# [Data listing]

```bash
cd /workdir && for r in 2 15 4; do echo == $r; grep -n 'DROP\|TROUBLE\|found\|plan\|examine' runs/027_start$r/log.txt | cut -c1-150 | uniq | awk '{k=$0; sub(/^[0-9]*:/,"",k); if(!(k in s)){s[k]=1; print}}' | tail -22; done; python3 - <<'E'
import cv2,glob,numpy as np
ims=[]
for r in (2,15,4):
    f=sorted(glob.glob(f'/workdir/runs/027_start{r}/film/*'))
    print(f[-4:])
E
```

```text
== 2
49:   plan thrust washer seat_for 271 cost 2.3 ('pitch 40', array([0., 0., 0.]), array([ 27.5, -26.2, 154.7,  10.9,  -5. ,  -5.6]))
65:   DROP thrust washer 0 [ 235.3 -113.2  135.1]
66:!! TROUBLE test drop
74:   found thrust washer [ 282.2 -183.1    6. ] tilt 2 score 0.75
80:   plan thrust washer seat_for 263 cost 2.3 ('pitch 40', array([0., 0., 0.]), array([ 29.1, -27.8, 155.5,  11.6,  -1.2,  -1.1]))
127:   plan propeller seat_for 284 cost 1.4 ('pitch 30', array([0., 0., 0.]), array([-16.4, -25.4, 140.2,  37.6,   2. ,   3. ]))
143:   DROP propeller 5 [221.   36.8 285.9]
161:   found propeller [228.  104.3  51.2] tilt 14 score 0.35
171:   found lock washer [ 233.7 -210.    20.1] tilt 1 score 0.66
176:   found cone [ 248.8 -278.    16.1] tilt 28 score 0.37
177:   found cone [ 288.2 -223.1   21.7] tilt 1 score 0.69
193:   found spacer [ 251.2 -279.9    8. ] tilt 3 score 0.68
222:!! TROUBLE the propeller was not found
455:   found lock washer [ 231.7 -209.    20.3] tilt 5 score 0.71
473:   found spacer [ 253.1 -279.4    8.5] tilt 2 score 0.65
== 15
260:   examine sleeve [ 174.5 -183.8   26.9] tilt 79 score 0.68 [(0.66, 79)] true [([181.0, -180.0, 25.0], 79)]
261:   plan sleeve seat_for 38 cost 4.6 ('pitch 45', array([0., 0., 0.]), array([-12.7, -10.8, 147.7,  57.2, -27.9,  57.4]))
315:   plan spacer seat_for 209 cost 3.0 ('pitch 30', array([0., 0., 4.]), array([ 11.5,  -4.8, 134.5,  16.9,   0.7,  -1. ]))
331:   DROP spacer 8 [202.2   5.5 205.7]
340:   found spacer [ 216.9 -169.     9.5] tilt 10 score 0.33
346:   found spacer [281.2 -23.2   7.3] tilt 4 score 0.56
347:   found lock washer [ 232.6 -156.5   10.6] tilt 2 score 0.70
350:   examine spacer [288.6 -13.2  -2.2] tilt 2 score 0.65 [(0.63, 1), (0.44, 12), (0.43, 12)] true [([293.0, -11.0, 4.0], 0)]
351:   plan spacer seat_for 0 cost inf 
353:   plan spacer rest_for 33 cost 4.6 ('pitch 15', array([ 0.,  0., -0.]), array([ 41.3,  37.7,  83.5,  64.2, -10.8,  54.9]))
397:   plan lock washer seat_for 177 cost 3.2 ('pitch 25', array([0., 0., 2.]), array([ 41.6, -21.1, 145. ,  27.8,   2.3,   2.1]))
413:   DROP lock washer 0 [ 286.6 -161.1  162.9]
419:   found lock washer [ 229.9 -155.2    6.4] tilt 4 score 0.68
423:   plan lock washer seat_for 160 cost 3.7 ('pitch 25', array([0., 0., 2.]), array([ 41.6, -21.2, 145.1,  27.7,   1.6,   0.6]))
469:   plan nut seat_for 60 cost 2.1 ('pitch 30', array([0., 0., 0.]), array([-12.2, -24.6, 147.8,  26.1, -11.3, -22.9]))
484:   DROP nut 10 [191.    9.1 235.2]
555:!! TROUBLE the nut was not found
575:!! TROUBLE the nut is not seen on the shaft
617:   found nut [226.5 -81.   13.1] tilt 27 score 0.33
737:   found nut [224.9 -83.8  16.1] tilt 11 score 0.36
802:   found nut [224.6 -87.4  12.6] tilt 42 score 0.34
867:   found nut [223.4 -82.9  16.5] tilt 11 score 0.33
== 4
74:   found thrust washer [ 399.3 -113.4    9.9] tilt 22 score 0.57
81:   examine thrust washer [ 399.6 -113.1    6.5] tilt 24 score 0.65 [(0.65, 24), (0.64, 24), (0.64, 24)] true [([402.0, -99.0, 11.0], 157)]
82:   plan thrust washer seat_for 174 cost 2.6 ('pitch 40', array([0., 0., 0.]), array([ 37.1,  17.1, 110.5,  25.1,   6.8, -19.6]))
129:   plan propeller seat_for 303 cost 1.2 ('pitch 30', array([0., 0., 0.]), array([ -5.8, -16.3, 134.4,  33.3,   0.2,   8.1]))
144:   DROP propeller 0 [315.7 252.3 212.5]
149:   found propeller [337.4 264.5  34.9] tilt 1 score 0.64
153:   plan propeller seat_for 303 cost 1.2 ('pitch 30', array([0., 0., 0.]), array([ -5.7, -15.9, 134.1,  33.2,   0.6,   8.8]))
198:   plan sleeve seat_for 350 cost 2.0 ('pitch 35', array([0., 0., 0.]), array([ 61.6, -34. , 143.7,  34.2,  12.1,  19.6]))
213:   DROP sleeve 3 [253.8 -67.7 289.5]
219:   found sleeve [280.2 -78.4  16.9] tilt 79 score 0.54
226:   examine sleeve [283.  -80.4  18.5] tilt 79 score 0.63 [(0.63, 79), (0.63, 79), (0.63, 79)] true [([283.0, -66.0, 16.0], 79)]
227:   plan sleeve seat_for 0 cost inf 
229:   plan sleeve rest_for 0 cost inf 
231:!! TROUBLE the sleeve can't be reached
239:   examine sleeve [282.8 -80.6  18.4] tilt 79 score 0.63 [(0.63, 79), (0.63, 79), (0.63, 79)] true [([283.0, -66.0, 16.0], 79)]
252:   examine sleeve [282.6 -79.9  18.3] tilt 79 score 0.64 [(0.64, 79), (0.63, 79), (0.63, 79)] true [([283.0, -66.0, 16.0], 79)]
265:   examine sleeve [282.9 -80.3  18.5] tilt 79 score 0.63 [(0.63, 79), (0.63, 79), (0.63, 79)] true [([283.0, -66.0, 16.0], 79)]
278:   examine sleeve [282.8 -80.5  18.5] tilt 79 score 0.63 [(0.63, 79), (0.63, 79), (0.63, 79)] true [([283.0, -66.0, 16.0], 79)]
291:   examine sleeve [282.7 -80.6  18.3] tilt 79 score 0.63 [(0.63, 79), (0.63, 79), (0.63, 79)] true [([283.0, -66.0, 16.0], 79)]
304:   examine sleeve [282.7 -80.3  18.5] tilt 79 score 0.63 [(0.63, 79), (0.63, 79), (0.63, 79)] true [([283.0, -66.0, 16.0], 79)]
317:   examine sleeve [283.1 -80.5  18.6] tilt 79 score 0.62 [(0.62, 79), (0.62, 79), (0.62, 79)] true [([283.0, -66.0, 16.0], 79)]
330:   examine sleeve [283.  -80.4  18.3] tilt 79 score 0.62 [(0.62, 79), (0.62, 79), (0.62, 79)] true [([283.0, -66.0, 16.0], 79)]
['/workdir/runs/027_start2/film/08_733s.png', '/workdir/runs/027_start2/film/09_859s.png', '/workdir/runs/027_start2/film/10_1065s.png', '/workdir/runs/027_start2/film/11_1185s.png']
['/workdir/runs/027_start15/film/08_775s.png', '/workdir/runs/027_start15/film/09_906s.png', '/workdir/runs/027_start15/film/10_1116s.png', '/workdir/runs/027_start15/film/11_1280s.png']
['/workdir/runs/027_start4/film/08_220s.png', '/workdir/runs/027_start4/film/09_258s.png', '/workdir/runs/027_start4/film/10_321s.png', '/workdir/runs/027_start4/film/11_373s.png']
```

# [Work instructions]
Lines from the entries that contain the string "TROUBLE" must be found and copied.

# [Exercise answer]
cd /workdir && for r in 2 15 4; do echo == $r; grep -n 'DROP\|TROUBLE\|found\|plan\|examine' runs/027_start$r/log.txt | cut -c1-150 | uniq | awk '{k=$0; sub(/^[0-9]*:/,"",k); if(!(k in s)){s[k]=1; print}}' | tail -22; done; python3 - <<'E'
66:!! TROUBLE test drop
222:!! TROUBLE the propeller was not found
555:!! TROUBLE the nut was not found
575:!! TROUBLE the nut is not seen on the shaft
231:!! TROUBLE the sleeve can't be reached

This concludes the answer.